Figure 2. Variation of the sum of squares with assumptions regarding the α/β value. Left panels – ASTRO definition of failure. Right panels – Phoenix definition of failure. a-b mixed risks, c-d low risk, e-f intermediate risk, g-h high risk. Solid curves – with correction for overall treatment time, dashed curves – without correction for overall treatment time.
shows the relation between dose response curves for conventional fractionation and results from clinical studies employing non-standard fractionation for the optimal α/β values.

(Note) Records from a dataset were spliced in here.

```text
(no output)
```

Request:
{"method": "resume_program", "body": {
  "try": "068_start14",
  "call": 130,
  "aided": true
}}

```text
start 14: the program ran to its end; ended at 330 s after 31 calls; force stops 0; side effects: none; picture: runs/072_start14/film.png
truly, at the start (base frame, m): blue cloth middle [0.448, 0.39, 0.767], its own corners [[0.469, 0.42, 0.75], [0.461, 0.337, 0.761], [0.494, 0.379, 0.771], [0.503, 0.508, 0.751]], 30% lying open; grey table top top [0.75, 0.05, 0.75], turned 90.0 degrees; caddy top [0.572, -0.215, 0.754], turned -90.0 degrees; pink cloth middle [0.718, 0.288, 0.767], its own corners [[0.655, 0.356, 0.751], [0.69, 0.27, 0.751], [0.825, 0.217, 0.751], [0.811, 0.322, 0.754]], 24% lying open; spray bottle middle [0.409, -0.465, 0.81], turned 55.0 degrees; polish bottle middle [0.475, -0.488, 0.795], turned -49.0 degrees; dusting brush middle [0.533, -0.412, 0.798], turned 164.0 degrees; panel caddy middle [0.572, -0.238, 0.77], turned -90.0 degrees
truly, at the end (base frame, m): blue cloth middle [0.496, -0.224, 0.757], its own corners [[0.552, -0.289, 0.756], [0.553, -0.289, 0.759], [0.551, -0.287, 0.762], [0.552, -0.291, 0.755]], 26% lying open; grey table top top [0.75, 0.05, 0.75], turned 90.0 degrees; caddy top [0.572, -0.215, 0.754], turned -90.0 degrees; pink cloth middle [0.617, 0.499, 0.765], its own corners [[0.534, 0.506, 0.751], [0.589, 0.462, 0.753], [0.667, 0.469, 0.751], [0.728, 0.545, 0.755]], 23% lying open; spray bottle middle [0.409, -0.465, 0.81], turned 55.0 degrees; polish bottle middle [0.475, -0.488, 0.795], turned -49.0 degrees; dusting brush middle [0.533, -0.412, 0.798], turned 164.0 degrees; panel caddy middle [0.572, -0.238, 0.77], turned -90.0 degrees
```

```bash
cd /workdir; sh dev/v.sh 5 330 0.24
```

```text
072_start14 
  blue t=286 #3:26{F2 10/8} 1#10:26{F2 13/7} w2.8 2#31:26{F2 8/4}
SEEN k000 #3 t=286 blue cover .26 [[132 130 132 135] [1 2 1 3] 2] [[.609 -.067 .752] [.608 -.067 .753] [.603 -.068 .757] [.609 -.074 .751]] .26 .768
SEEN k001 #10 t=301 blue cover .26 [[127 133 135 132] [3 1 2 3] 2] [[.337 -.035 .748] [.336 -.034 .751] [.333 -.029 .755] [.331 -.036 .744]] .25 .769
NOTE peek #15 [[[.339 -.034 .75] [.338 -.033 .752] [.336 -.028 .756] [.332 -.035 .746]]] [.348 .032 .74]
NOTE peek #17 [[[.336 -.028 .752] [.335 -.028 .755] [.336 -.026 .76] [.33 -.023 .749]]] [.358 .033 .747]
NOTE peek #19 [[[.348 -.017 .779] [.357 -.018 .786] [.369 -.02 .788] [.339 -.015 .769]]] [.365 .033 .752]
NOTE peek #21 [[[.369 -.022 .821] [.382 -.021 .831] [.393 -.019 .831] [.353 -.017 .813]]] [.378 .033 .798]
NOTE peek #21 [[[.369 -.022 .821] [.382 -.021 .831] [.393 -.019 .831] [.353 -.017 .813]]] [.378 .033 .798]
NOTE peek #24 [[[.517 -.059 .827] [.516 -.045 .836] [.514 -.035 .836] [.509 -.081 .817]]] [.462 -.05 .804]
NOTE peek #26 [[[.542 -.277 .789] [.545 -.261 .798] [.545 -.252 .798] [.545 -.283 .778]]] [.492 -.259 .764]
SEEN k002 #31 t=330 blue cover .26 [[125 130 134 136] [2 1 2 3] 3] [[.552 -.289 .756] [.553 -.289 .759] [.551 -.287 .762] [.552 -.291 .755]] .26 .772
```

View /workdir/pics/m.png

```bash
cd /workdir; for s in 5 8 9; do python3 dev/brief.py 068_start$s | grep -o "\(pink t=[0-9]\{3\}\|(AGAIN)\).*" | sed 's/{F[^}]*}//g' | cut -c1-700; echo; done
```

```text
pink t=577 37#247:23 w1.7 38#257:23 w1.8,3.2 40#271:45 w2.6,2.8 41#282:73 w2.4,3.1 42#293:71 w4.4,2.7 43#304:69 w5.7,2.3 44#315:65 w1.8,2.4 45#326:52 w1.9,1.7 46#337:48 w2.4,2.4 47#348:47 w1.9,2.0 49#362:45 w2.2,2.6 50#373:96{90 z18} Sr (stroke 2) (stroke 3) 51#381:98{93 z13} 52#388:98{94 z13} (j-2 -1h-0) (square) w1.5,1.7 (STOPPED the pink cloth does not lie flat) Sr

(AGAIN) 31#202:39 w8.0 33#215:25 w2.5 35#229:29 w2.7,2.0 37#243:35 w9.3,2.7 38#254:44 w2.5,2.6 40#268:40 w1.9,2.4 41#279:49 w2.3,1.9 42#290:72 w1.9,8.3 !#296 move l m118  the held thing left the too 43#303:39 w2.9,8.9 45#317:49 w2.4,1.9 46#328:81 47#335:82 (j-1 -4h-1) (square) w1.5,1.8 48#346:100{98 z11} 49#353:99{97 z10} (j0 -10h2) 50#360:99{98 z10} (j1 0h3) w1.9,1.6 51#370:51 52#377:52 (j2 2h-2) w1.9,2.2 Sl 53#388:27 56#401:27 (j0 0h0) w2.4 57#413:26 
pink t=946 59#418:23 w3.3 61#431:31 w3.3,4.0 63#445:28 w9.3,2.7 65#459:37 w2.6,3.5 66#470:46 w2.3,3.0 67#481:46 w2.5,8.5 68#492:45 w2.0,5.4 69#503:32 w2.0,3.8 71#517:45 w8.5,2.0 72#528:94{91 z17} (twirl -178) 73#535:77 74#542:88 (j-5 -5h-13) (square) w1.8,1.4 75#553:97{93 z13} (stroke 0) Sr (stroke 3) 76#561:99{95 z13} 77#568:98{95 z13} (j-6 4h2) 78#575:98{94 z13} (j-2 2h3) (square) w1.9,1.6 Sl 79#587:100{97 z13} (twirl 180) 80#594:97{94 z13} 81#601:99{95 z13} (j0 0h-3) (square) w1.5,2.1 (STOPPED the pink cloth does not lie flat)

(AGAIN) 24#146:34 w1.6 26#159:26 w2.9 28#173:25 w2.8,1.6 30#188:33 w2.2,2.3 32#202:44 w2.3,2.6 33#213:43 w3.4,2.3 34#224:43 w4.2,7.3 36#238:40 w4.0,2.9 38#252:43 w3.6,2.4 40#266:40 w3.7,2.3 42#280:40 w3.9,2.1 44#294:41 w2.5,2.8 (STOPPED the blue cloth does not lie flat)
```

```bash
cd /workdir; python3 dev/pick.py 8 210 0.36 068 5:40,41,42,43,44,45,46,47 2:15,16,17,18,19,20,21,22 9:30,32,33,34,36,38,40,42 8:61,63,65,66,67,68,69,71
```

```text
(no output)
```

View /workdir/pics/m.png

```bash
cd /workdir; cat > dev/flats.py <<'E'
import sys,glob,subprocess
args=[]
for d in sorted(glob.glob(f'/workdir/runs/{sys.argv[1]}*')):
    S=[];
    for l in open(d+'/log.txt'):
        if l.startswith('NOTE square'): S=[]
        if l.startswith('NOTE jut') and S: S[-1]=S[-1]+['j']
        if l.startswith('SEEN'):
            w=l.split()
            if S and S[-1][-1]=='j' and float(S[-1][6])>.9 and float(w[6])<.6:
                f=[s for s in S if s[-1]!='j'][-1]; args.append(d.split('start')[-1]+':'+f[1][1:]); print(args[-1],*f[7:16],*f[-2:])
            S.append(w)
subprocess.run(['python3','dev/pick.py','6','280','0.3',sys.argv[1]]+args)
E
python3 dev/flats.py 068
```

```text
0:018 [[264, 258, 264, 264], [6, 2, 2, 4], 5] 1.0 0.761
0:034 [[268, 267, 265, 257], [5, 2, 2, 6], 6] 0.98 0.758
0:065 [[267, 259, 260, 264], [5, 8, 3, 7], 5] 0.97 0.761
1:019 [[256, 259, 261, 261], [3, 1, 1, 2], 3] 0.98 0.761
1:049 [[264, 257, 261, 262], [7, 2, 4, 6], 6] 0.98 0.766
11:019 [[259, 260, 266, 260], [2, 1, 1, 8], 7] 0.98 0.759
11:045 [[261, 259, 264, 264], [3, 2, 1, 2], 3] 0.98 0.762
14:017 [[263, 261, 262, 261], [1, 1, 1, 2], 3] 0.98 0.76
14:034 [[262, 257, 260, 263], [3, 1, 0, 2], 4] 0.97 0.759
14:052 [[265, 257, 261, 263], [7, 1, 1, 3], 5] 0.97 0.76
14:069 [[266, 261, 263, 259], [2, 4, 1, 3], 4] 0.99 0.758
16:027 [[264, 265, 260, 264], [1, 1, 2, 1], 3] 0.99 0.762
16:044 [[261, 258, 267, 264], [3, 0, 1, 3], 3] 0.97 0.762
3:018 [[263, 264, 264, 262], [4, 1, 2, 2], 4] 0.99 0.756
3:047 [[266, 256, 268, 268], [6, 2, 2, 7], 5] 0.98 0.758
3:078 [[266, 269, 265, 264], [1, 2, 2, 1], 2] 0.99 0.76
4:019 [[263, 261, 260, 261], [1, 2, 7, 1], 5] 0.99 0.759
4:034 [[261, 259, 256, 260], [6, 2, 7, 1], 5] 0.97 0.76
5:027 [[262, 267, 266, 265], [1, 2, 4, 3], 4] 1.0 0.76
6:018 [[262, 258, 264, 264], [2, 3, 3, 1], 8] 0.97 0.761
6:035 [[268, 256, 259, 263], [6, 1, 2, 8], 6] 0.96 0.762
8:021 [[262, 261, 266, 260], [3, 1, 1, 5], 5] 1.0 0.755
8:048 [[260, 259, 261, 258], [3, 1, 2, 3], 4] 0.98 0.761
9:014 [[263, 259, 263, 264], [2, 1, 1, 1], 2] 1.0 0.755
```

Figure 3. Relation between dose response curves for conventional fractionation and results from clinical studies employing non-standard fractionation converted with α/β values leading to minimum values in . Left panels – ASTRO definition of failure. Right panels – Phoenix definition of failure. a-b mixed risks, c-d low risk, e-f intermediate risk, g-h high risk.
Discussion
The fractionation sensitivity of prostates has been a hot topic of debate for the past decade as it has the potential to change the fractionation paradigm in radiation therapy. Current radiotherapy practice assumes that tumours have lower fractionation sensitivity in comparison to late reacting normal tissues, which led to the use of many small fractions to ensure the therapeutic differential between tumours and normal tissues. This certainly is the case for many tumours with an active proliferation pattern. Prostate tumours however have slow proliferation and this raised the question whether their fractionation sensitivity is comparable to or even higher than those of late reacting normal tissues at risk which would in turn favour fractionated patterns employing a few large fractions. Such patterns would be beneficial both to the patients that would face shorter treatments and the radiotherapy departments that could increase their patient throughput. However, the reversal of the fractionation pattern is unsettling given the clinical examples of hypofractionation from other sites that led to an unacceptable rate of late reactions [Citation43]. This is why the initial report of Brenner and Hall [Citation1] of a low α/β value for prostate and all the subsequent proposals have been closely scrutinised for factors that might influence the derivation of the clinically relevant fractionation sensitivity for these tumours. Thus, dose and inter-patient heterogeneity, treatment duration and proliferation, relative biological effectiveness and other factors have been proposed as possible causes of interferences with isoeffect calculations [Citation3]. While attempts were made to carefully account for these factors, it was generally agreed that best results would probably be obtained from randomised studies that minimise the number of differences between the arms of comparison. However, retrospective analyses of data from many patients may offer some advantages, including reducing stochastic fluctuations and the availability of more dose levels that could be used to derive dose response curves.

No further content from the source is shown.